In conclusion, this paper presents a comprehensive hybrid active-passive equalization scheme for lithium ion battery packs, driven by a time-optimized algorithm based on interval search. The combination of a single-winding flyback transformer for active charging and resistive networks for passive discharging enables efficient and rapid balancing. The proposed algorithm dynamically determines the optimal equilibrium target SOC to minimize overall equalization time, outperforming traditional averaging methods by approximately 23% in typical scenarios. Simulation results on a four-cell pack validate the feasibility and effectiveness of the approach. This research contributes to improved battery management for lithium ion battery systems, enhancing performance, safety, and lifespan. As the demand for reliable energy storage grows, such advanced equalization techniques will play a pivotal role in maximizing the potential of lithium ion battery technology.
The implications of this work extend to various sectors reliant on lithium ion battery packs, including automotive, aerospace, and renewable energy. By reducing equalization time, the system allows for faster charging cycles and better utilization of battery capacity. Moreover, the hybrid design balances cost and performance, making it suitable for mass production. Future directions include hardware implementation and testing under real-world conditions, as well as integration with cloud-based BMS for predictive maintenance. Ultimately, advancing equalization strategies is key to unlocking the full potential of lithium ion battery packs in the transition to sustainable energy systems.

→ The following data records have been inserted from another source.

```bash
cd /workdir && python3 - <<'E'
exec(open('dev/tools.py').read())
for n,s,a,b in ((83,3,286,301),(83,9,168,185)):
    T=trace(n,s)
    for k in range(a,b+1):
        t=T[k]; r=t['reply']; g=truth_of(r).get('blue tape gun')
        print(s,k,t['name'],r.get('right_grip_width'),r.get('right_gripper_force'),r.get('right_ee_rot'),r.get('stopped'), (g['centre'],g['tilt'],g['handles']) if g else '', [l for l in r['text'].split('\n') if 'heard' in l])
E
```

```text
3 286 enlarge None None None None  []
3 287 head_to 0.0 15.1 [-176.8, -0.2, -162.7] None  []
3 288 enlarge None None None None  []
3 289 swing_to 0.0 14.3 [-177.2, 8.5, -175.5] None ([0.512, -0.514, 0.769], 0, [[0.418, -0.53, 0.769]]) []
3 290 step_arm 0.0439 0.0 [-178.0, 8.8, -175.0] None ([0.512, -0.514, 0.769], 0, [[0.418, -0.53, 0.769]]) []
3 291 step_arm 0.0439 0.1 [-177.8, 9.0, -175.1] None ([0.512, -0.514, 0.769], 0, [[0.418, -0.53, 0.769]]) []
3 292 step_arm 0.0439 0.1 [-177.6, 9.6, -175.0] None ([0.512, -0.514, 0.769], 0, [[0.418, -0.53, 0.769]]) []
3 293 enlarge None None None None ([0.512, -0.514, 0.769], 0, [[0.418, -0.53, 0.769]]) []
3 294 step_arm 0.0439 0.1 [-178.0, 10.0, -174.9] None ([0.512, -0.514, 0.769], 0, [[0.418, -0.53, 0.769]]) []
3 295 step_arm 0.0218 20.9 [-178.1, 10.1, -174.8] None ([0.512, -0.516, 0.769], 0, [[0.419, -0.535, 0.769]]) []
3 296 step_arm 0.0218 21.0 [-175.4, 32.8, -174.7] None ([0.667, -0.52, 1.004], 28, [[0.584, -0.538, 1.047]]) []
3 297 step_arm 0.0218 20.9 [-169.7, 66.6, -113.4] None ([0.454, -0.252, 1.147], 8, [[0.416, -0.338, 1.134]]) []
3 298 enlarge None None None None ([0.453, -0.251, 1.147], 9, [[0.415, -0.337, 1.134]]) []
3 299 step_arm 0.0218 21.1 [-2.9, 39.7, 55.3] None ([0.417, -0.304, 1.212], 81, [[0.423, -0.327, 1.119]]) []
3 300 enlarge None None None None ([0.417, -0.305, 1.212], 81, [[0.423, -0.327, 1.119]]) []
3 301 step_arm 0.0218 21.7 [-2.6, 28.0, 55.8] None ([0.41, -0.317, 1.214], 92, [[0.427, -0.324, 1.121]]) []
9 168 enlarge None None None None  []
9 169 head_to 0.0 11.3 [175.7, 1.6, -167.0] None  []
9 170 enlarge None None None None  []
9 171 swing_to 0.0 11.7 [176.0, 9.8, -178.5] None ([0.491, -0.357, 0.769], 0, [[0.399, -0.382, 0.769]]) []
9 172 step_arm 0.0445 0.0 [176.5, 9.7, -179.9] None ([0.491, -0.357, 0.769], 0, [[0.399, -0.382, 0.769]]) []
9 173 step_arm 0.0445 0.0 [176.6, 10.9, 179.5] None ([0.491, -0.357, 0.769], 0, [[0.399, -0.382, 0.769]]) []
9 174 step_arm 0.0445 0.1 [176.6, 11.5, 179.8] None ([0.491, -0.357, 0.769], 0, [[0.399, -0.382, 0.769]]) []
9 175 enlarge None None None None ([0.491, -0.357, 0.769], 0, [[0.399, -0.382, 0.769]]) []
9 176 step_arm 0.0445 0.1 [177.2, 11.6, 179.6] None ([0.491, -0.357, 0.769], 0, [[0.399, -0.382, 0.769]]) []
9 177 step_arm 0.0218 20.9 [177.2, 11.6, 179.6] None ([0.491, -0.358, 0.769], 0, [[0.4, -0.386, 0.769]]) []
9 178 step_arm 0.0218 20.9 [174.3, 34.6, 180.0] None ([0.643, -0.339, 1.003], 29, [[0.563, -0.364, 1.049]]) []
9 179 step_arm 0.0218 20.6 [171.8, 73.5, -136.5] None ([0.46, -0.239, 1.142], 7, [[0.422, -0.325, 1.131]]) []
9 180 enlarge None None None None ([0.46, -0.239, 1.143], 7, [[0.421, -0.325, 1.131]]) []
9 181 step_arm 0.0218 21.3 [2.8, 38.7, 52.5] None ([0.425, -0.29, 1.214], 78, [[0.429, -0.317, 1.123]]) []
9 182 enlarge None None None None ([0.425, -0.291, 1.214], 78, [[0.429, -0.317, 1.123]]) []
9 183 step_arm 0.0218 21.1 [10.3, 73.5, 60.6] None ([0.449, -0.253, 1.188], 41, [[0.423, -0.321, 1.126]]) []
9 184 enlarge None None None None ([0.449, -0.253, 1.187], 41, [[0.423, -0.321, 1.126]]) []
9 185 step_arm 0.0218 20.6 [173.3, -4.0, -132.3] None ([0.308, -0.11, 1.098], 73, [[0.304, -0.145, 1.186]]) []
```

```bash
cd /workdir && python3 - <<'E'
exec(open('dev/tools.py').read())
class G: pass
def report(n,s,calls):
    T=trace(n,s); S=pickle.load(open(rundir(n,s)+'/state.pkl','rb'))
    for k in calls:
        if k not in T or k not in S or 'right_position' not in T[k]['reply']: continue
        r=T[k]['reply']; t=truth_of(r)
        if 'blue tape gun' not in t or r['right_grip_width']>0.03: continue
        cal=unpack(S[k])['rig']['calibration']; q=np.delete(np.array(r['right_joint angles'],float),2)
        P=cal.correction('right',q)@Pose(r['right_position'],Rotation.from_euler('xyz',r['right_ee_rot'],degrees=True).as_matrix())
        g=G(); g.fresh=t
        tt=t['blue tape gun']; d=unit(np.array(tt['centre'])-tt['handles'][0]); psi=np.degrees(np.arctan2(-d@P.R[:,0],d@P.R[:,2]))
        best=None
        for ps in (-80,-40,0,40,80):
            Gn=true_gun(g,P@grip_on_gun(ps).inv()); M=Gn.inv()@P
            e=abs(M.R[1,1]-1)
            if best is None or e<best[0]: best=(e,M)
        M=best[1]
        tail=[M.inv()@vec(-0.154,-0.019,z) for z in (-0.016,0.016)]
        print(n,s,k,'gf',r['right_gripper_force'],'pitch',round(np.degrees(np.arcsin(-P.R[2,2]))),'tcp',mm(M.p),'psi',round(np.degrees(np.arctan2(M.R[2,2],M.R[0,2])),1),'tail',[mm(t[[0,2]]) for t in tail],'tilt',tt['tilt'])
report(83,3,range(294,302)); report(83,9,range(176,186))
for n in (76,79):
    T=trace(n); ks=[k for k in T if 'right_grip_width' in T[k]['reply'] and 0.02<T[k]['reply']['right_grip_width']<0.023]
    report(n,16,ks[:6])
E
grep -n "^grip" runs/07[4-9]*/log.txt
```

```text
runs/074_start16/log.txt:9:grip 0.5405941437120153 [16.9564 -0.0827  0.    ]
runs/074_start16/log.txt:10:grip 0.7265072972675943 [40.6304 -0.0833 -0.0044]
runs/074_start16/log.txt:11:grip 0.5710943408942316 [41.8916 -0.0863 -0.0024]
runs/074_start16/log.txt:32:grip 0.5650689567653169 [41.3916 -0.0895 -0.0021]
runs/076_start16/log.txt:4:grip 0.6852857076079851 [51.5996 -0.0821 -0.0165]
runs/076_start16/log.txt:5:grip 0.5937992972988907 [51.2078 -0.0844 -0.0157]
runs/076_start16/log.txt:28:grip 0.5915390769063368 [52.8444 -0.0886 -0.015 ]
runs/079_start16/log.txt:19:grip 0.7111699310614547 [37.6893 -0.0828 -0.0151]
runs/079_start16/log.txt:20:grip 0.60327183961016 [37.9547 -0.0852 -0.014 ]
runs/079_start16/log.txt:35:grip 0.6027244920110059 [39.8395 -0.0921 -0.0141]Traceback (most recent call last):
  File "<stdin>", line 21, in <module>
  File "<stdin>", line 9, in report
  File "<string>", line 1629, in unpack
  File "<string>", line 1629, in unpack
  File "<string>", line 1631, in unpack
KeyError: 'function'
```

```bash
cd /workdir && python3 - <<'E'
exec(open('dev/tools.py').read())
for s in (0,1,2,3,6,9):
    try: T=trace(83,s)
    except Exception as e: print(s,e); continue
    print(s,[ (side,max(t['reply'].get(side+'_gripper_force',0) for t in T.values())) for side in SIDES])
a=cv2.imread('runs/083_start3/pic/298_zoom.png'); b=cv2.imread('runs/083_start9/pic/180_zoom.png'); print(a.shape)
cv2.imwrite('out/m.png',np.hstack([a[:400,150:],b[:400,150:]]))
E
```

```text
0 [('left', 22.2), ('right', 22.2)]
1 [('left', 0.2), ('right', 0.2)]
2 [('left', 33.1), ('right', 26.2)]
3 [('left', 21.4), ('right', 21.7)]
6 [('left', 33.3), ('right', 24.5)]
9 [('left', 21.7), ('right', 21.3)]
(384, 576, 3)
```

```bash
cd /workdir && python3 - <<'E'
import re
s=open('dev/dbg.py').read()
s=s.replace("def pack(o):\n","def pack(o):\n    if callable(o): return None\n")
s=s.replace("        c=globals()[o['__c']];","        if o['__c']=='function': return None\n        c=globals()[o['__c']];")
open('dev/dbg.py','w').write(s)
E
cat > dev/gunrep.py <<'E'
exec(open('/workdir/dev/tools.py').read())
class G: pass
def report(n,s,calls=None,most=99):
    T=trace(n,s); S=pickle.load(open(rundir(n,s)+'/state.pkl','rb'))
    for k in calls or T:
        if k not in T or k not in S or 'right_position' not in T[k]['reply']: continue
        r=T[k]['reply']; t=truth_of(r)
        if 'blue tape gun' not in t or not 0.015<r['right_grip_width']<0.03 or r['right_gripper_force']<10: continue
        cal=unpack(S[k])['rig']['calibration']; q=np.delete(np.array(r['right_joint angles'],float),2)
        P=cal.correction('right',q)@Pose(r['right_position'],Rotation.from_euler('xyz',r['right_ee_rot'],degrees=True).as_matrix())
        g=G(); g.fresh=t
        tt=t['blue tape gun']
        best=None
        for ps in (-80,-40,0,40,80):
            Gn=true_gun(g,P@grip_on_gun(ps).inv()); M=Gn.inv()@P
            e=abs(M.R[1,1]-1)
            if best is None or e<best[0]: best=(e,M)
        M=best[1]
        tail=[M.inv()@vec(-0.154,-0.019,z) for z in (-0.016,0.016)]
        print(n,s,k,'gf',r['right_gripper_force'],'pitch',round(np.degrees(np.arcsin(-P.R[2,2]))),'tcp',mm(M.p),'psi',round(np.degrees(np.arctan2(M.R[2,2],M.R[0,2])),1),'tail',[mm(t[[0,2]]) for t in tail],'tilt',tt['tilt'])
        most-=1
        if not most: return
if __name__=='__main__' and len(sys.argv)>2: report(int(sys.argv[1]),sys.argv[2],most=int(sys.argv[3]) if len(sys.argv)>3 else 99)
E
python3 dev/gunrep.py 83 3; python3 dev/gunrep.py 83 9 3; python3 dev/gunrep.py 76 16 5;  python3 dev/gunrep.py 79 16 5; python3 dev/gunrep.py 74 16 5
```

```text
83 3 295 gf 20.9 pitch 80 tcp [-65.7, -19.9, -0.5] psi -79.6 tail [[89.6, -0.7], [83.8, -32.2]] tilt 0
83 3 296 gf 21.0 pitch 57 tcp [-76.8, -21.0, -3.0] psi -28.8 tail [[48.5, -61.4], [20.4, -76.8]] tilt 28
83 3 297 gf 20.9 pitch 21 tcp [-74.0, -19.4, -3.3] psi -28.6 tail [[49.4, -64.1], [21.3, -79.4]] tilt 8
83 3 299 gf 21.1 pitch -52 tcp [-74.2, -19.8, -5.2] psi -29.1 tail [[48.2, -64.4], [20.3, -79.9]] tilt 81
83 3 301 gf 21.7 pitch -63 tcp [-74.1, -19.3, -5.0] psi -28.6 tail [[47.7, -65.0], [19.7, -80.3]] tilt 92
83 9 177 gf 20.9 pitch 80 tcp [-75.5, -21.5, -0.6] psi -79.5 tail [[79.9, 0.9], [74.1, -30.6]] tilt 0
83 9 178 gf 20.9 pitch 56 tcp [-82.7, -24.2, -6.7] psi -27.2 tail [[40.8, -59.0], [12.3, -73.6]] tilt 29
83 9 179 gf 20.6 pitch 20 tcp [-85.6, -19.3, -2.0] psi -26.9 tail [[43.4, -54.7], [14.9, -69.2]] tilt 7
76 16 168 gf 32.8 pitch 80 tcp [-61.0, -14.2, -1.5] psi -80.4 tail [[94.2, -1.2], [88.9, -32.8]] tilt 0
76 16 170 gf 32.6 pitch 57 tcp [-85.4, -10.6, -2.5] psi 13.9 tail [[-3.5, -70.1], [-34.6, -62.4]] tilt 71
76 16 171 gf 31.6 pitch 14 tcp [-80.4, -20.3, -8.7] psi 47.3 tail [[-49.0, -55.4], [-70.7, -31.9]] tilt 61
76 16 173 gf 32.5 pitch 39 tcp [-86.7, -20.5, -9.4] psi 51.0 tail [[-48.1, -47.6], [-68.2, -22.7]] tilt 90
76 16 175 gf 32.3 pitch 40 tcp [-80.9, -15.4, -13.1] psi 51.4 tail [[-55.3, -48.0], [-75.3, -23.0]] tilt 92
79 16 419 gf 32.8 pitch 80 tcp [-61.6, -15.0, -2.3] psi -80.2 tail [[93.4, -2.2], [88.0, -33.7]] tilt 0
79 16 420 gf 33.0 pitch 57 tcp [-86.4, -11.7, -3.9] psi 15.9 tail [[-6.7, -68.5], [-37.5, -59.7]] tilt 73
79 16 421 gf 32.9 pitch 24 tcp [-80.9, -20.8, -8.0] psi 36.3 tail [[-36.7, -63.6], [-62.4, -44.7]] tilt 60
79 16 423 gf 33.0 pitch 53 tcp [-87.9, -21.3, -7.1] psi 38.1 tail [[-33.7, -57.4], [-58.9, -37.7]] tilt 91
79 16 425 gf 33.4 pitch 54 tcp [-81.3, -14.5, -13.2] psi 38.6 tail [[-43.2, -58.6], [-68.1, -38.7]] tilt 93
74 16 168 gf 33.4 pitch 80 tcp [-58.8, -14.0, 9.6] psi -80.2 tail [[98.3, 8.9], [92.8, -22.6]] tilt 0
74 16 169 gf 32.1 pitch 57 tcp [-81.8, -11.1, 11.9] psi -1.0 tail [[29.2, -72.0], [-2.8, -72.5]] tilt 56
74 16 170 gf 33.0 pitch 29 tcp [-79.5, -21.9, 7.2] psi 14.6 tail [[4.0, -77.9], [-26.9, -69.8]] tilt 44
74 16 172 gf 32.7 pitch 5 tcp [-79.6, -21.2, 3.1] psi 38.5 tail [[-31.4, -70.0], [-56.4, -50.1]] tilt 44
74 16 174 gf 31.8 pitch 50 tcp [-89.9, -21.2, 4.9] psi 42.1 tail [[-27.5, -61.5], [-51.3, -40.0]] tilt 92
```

Throughout this paper, the focus has been on the lithium ion battery as the core energy storage element. The methodologies discussed are specifically tailored to address its unique characteristics, such as voltage profiles and degradation mechanisms. By leveraging intelligent control and hybrid topologies, we can overcome the challenges of cell inconsistency, paving the way for more robust and efficient lithium ion battery pack deployments worldwide.